Kısmi davanın açılabilmesi bakımından ‘‘talep konusu miktarın taraflar arasında tartışmalı veya belirsiz olması” koşulunun düzenlendiği HMK’nun 109. maddesinin 2. fıkrası, 01.04.2015 tarihli, 6644 sayılı Yargıtay Kanunu ile Hukuk Muhakemeleri Kanunu’nda Değişiklik Yapılması Hakkında Kanun’un 4. maddesi ile yürürlükten kaldırılmıştır.
Yürürlükten kaldırılan HMK’nun 109/2. maddesininin 2. fıkrasına yönelik iptal istemi ne ilişkin Anayasa Mahkemesi’nin 24.05.2012 tarih, 2011/134 Esas, 2012/83 Karar sayılı kararına göre, alacak miktarının açıkça belirli olduğu hâllerde kısmi dava açılmasına cevaz verilmemiş olmasının amacı, yargılama sürecinin hızlandırılması ve uyuşmazlıkların kısa sürede sonuca bağlanmasıdır. Bu amaçlar karşısında kısmi davaya ilişkin söz konusu düzenleme, hakkın özüne dokunduğu ve hakkı anlamsız kılacak derecede değildir.
HMK’nun 109/2. maddesinin yürürlükten kaldırılması sonucu alacak miktarı açıkça belirli olduğu hâlde kısmi dava adı altında dava açılması artık mümkündür.

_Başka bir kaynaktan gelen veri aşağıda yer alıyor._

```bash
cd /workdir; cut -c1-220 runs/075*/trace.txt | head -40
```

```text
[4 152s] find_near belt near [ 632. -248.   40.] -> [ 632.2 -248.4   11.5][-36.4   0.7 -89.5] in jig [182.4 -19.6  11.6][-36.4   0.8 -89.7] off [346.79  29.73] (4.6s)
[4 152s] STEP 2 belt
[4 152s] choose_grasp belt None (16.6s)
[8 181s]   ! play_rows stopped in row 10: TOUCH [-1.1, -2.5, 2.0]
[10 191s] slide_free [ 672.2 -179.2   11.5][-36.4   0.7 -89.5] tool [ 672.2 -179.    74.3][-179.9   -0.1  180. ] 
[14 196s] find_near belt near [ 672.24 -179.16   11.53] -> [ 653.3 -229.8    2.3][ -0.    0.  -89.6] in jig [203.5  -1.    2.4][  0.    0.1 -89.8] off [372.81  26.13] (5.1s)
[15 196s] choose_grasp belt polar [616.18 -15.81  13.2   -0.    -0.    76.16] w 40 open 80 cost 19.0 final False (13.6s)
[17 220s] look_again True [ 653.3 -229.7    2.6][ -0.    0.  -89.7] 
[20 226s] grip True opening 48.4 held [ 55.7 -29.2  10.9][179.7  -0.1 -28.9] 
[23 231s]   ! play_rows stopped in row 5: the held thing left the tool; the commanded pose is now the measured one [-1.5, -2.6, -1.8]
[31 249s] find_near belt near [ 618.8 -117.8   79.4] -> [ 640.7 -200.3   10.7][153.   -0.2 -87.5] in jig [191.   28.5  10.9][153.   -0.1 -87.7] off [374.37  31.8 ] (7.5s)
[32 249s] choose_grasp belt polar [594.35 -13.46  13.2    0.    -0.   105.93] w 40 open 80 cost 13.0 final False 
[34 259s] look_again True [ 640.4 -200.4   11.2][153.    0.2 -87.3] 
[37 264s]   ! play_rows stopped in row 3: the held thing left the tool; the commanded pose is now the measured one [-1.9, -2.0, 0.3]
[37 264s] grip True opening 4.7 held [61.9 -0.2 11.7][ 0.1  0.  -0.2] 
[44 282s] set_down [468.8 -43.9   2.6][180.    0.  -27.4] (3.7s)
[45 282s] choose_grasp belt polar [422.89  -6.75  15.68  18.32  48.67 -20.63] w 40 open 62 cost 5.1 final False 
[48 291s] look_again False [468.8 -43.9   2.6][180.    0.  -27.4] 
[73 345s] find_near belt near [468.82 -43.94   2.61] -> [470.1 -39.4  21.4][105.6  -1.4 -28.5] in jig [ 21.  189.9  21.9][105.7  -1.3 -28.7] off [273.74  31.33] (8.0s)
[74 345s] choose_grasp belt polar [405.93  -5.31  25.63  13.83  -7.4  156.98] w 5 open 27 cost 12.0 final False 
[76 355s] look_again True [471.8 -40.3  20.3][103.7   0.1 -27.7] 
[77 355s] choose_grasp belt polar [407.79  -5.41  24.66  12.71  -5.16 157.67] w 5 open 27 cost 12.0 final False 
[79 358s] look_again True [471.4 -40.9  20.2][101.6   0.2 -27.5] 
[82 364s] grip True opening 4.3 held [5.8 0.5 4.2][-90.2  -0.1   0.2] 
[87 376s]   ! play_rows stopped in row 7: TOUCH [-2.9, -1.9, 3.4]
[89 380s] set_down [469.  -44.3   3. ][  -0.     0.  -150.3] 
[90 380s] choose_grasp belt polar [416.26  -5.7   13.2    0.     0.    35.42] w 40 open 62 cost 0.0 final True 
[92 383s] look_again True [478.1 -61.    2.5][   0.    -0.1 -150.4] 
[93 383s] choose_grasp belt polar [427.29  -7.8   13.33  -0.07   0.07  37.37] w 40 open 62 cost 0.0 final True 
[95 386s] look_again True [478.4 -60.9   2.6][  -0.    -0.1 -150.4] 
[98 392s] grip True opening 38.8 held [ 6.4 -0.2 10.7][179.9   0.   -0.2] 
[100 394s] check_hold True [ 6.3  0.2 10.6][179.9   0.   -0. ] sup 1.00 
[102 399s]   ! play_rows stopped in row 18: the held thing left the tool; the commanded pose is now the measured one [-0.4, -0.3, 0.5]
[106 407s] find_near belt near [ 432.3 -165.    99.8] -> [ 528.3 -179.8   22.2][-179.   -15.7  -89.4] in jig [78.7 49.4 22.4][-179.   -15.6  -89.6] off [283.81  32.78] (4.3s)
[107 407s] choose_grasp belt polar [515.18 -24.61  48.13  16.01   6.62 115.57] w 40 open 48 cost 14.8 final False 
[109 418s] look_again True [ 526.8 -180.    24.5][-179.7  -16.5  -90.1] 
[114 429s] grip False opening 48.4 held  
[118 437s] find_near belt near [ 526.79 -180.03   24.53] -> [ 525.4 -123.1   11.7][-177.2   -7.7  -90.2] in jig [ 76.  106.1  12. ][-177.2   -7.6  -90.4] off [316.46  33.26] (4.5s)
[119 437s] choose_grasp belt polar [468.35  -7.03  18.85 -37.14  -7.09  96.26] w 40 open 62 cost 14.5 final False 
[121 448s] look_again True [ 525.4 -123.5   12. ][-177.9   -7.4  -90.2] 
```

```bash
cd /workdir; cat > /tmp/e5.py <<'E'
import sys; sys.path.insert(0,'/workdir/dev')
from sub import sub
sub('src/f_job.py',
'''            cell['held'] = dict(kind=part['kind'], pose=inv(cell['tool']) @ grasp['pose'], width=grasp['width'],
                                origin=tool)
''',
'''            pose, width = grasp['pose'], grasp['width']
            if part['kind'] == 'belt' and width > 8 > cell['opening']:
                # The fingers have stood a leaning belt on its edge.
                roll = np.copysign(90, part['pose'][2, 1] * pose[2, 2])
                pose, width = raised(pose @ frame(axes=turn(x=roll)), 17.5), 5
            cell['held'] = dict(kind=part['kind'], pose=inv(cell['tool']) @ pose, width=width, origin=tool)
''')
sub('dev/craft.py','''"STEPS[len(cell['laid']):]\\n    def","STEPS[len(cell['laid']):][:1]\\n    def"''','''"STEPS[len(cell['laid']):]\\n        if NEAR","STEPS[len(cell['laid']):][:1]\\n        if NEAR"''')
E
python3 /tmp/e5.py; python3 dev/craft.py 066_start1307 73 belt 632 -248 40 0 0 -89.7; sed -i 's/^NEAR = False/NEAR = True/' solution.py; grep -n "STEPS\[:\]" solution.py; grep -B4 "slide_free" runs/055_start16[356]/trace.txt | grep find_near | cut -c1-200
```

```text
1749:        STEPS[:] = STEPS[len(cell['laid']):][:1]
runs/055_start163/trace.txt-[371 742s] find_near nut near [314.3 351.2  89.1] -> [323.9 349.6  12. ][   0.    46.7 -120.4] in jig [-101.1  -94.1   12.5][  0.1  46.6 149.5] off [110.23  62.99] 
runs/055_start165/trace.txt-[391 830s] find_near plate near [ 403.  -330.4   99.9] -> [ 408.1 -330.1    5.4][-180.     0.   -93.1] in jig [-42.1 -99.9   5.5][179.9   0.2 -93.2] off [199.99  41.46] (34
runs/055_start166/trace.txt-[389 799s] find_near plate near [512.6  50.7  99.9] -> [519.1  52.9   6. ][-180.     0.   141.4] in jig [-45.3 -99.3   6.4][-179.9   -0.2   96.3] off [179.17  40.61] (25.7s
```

Bu durumda talep konusu miktarın belirsiz veya açıkça belirli olması kısmi dava için bir koşul olmadığından, HMK’nun 176. maddesinde belirtilen ıslah kurumu ile birlikte 28.07.2020 tarih, 31999 sayılı Resmi Gazete’de yayımlanarak yürürlüğe giren 7251 sayılı Kanun’un 7. maddesi ile değişik HMK m. 107. maddesinde ifadesini bulan belirsiz alacak davası karşısında HMK 109. maddesinin 1. fıkrasının uygulanmasına gerek kalmamaktadır.
Keza Alma Medeni Usul hukukunda kısmi dava açıkça düzenlenmediği gibi düzenlenen kısmi hüküm ise kısmi davanın sonuçlarına göre farklılıklar göstermektedir.
Aynı hukuki ilişkiden doğan dava konusu taleplerde bir kısmının belirli bir kısmının kısmi, bir kısmının belirsiz davaya konu olarak açılması Anayasa’nın 141/4. maddesinde öngörülen usul ekonomisine (davaların en az giderle ve mümkün olan süratle sonuçlandırılması ilkesine) aykırıdır.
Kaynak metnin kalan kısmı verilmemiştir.